I had a partial thyroidectomy 6 years ago to remove a calcified nodule on my right thyroid lobe. I had a FNA and was told it was a scale 5 and then it was down graded to a scale 4 meaning 80% cancerous although they could not be sure without it being removed and a frozen section undertaken to ascertain if it was cancerous, what type of cancer it was and the next stage of treatment. The frozen section is normally done during surgery but mine was so difficult to section it had to go for further tests and so I did not have a full thyroidectomy. I got the results 2 weeks later and was told that it was follicular variant of papillary thyroid carcernoma but contained within the lobe and so I didn't need a full thyroidectomy. However, it did trigger other health problems and caused me to have a severe underactive thyroid gland and I do not tolerate synthetic hormones. I've had a roller coaster journey since then and I'm still not well.

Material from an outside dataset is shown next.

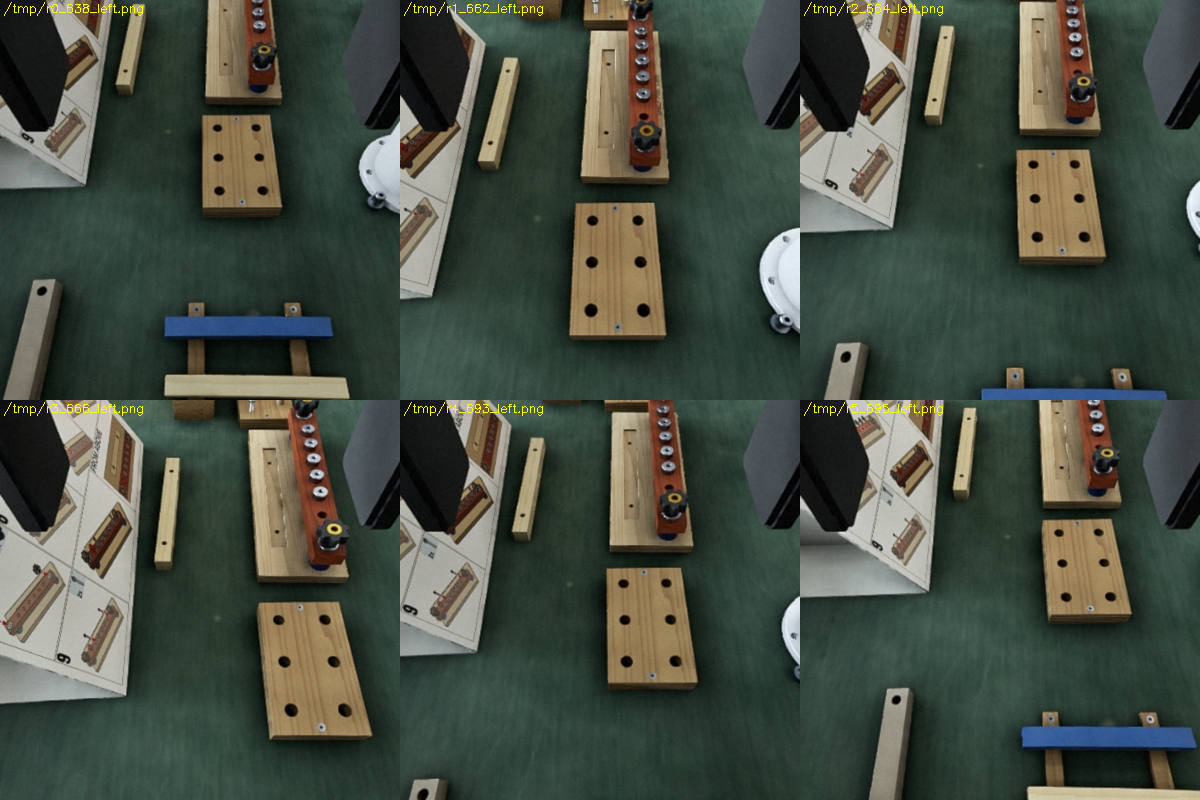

As regards you being told it is a papillary neoplasm they cannot be fully sure until it is removed and, neoplasm is a term used now to down grade it to a non-urgent cancer. People can live normal lives without the cancer being removed but if it is causing you problems such as pressing on your wind pipe (mine was much bigger and was causing me to choke at night because it was pressing on my wind pipe and needed removing) it is ok to watch and wait. Thyroid cancers are very slow growing, I was told that I'd had mine for 4 or more years, and so really I could have waited if I'd been given the full facts. Unfortunately, the medics have a habit of scaring patients because when the word cancer is said you immediately think that you are going to die.

I hope you don't mind me asking but how old are you? I ask because most thyroid cancers affect younger people and sometimes if you are older it can be a different type of thyroid cancer than can be more aggressive. This cancer effects women in their 60's + and is very rare. As you have Hashimoto's am I right in assuming you are taking thyroid medication such as Levothyroxine? If so, perhaps a higher dose is needed instead of surgery. I have to take my thyroid replacement hormones to control my thyroglobulin levels so that my cancer does not grow back because I still have my left thyroid gland.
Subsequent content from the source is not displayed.